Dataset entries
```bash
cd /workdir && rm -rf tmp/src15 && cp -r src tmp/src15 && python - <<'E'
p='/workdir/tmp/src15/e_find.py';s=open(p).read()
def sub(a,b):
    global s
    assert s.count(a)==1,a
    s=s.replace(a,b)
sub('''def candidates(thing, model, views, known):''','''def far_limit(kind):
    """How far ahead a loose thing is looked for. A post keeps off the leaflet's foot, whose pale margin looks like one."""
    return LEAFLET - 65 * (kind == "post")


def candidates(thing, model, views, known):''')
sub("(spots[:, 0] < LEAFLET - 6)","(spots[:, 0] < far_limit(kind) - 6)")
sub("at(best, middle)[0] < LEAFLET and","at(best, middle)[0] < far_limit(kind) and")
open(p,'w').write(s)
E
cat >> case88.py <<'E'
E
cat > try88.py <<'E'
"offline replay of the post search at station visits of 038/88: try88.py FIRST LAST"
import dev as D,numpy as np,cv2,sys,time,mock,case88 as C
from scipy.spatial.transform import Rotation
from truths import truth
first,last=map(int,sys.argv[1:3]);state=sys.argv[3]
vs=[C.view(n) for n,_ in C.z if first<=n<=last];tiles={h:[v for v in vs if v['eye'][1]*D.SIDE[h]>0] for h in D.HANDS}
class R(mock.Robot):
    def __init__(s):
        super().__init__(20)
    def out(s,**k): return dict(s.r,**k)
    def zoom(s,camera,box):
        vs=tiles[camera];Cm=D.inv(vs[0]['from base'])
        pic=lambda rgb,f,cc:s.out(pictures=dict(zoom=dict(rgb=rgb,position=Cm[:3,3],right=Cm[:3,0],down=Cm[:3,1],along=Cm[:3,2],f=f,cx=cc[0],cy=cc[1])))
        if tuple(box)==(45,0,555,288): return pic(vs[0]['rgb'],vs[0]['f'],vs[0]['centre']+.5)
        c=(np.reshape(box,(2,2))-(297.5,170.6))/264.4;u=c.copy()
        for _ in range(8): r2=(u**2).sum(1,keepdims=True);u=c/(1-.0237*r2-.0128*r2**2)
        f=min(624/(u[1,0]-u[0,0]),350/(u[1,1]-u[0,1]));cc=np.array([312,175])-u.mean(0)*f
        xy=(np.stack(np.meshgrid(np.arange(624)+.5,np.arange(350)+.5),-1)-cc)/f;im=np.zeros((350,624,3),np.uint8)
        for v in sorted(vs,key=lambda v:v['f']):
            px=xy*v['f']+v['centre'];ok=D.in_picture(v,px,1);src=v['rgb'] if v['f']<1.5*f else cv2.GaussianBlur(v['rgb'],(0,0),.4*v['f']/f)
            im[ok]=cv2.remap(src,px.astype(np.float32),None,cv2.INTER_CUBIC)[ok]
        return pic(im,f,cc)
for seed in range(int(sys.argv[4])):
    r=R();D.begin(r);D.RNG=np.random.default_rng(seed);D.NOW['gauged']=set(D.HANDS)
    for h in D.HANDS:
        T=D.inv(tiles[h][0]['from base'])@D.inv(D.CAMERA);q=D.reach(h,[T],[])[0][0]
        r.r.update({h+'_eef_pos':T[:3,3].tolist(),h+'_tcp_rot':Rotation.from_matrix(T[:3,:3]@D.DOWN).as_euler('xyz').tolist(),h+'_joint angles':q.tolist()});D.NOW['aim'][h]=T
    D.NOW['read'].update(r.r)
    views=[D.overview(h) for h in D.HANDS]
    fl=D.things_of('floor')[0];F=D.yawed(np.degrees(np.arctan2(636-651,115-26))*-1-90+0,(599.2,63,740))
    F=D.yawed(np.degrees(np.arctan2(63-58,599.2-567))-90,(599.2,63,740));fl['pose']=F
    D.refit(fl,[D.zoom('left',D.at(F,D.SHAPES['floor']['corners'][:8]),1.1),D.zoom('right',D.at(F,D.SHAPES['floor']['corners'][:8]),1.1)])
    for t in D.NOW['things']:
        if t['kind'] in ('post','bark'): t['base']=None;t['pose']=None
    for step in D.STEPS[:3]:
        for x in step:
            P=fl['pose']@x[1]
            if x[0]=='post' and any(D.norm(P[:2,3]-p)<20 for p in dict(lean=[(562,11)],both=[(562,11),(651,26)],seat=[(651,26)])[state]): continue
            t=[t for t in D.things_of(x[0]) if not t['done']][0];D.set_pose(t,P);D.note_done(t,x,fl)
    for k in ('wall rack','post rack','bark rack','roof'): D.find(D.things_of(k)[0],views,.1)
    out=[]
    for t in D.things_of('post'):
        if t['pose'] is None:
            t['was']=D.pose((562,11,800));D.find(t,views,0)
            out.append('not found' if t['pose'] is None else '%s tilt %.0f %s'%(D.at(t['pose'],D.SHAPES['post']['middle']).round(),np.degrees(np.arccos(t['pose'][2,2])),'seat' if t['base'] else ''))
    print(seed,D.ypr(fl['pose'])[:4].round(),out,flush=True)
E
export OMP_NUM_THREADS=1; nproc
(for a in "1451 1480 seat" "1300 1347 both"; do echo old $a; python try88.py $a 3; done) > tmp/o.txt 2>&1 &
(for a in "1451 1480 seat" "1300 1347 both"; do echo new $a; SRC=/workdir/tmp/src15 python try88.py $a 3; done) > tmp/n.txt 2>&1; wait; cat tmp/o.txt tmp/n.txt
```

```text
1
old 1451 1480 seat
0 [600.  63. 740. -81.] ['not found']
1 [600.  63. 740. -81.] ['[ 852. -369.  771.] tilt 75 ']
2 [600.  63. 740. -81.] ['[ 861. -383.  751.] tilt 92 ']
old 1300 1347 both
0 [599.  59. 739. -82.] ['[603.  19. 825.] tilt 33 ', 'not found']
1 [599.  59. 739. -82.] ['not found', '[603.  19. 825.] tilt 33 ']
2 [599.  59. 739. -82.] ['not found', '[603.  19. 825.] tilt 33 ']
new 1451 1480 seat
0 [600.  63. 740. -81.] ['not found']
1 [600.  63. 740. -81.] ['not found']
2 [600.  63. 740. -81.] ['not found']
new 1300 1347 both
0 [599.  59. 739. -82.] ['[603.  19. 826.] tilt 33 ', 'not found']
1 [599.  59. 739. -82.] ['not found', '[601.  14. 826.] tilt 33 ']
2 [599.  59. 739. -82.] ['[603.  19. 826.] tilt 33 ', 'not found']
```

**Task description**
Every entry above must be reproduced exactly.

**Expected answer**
```bash
cd /workdir && rm -rf tmp/src15 && cp -r src tmp/src15 && python - <<'E'
p='/workdir/tmp/src15/e_find.py';s=open(p).read()
def sub(a,b):
    global s
    assert s.count(a)==1,a
    s=s.replace(a,b)
sub('''def candidates(thing, model, views, known):''','''def far_limit(kind):
    """How far ahead a loose thing is looked for. A post keeps off the leaflet's foot, whose pale margin looks like one."""
    return LEAFLET - 65 * (kind == "post")


def candidates(thing, model, views, known):''')
sub("(spots[:, 0] < LEAFLET - 6)","(spots[:, 0] < far_limit(kind) - 6)")
sub("at(best, middle)[0] < LEAFLET and","at(best, middle)[0] < far_limit(kind) and")
open(p,'w').write(s)
E
cat >> case88.py <<'E'
E
cat > try88.py <<'E'
"offline replay of the post search at station visits of 038/88: try88.py FIRST LAST"
import dev as D,numpy as np,cv2,sys,time,mock,case88 as C
from scipy.spatial.transform import Rotation
from truths import truth
first,last=map(int,sys.argv[1:3]);state=sys.argv[3]
vs=[C.view(n) for n,_ in C.z if first<=n<=last];tiles={h:[v for v in vs if v['eye'][1]*D.SIDE[h]>0] for h in D.HANDS}
class R(mock.Robot):
    def __init__(s):
        super().__init__(20)
    def out(s,**k): return dict(s.r,**k)
    def zoom(s,camera,box):
        vs=tiles[camera];Cm=D.inv(vs[0]['from base'])
        pic=lambda rgb,f,cc:s.out(pictures=dict(zoom=dict(rgb=rgb,position=Cm[:3,3],right=Cm[:3,0],down=Cm[:3,1],along=Cm[:3,2],f=f,cx=cc[0],cy=cc[1])))
        if tuple(box)==(45,0,555,288): return pic(vs[0]['rgb'],vs[0]['f'],vs[0]['centre']+.5)
        c=(np.reshape(box,(2,2))-(297.5,170.6))/264.4;u=c.copy()
        for _ in range(8): r2=(u**2).sum(1,keepdims=True);u=c/(1-.0237*r2-.0128*r2**2)
        f=min(624/(u[1,0]-u[0,0]),350/(u[1,1]-u[0,1]));cc=np.array([312,175])-u.mean(0)*f
        xy=(np.stack(np.meshgrid(np.arange(624)+.5,np.arange(350)+.5),-1)-cc)/f;im=np.zeros((350,624,3),np.uint8)
        for v in sorted(vs,key=lambda v:v['f']):
            px=xy*v['f']+v['centre'];ok=D.in_picture(v,px,1);src=v['rgb'] if v['f']<1.5*f else cv2.GaussianBlur(v['rgb'],(0,0),.4*v['f']/f)
            im[ok]=cv2.remap(src,px.astype(np.float32),None,cv2.INTER_CUBIC)[ok]
        return pic(im,f,cc)
for seed in range(int(sys.argv[4])):
    r=R();D.begin(r);D.RNG=np.random.default_rng(seed);D.NOW['gauged']=set(D.HANDS)
    for h in D.HANDS:
        T=D.inv(tiles[h][0]['from base'])@D.inv(D.CAMERA);q=D.reach(h,[T],[])[0][0]
        r.r.update({h+'_eef_pos':T[:3,3].tolist(),h+'_tcp_rot':Rotation.from_matrix(T[:3,:3]@D.DOWN).as_euler('xyz').tolist(),h+'_joint angles':q.tolist()});D.NOW['aim'][h]=T
    D.NOW['read'].update(r.r)
    views=[D.overview(h) for h in D.HANDS]
    fl=D.things_of('floor')[0];F=D.yawed(np.degrees(np.arctan2(636-651,115-26))*-1-90+0,(599.2,63,740))
    F=D.yawed(np.degrees(np.arctan2(63-58,599.2-567))-90,(599.2,63,740));fl['pose']=F
    D.refit(fl,[D.zoom('left',D.at(F,D.SHAPES['floor']['corners'][:8]),1.1),D.zoom('right',D.at(F,D.SHAPES['floor']['corners'][:8]),1.1)])
    for t in D.NOW['things']:
        if t['kind'] in ('post','bark'): t['base']=None;t['pose']=None
    for step in D.STEPS[:3]:
        for x in step:
            P=fl['pose']@x[1]
            if x[0]=='post' and any(D.norm(P[:2,3]-p)<20 for p in dict(lean=[(562,11)],both=[(562,11),(651,26)],seat=[(651,26)])[state]): continue
            t=[t for t in D.things_of(x[0]) if not t['done']][0];D.set_pose(t,P);D.note_done(t,x,fl)
    for k in ('wall rack','post rack','bark rack','roof'): D.find(D.things_of(k)[0],views,.1)
    out=[]
    for t in D.things_of('post'):
        if t['pose'] is None:
            t['was']=D.pose((562,11,800));D.find(t,views,0)
            out.append('not found' if t['pose'] is None else '%s tilt %.0f %s'%(D.at(t['pose'],D.SHAPES['post']['middle']).round(),np.degrees(np.arccos(t['pose'][2,2])),'seat' if t['base'] else ''))
    print(seed,D.ypr(fl['pose'])[:4].round(),out,flush=True)
E
export OMP_NUM_THREADS=1; nproc
(for a in "1451 1480 seat" "1300 1347 both"; do echo old $a; python try88.py $a 3; done) > tmp/o.txt 2>&1 &
(for a in "1451 1480 seat" "1300 1347 both"; do echo new $a; SRC=/workdir/tmp/src15 python try88.py $a 3; done) > tmp/n.txt 2>&1; wait; cat tmp/o.txt tmp/n.txt
```

```text
1
old 1451 1480 seat
0 [600.  63. 740. -81.] ['not found']
1 [600.  63. 740. -81.] ['[ 852. -369.  771.] tilt 75 ']
2 [600.  63. 740. -81.] ['[ 861. -383.  751.] tilt 92 ']
old 1300 1347 both
0 [599.  59. 739. -82.] ['[603.  19. 825.] tilt 33 ', 'not found']
1 [599.  59. 739. -82.] ['not found', '[603.  19. 825.] tilt 33 ']
2 [599.  59. 739. -82.] ['not found', '[603.  19. 825.] tilt 33 ']
new 1451 1480 seat
0 [600.  63. 740. -81.] ['not found']
1 [600.  63. 740. -81.] ['not found']
2 [600.  63. 740. -81.] ['not found']
new 1300 1347 both
0 [599.  59. 739. -82.] ['[603.  19. 826.] tilt 33 ', 'not found']
1 [599.  59. 739. -82.] ['not found', '[601.  14. 826.] tilt 33 ']
2 [599.  59. 739. -82.] ['[603.  19. 826.] tilt 33 ', 'not found']
```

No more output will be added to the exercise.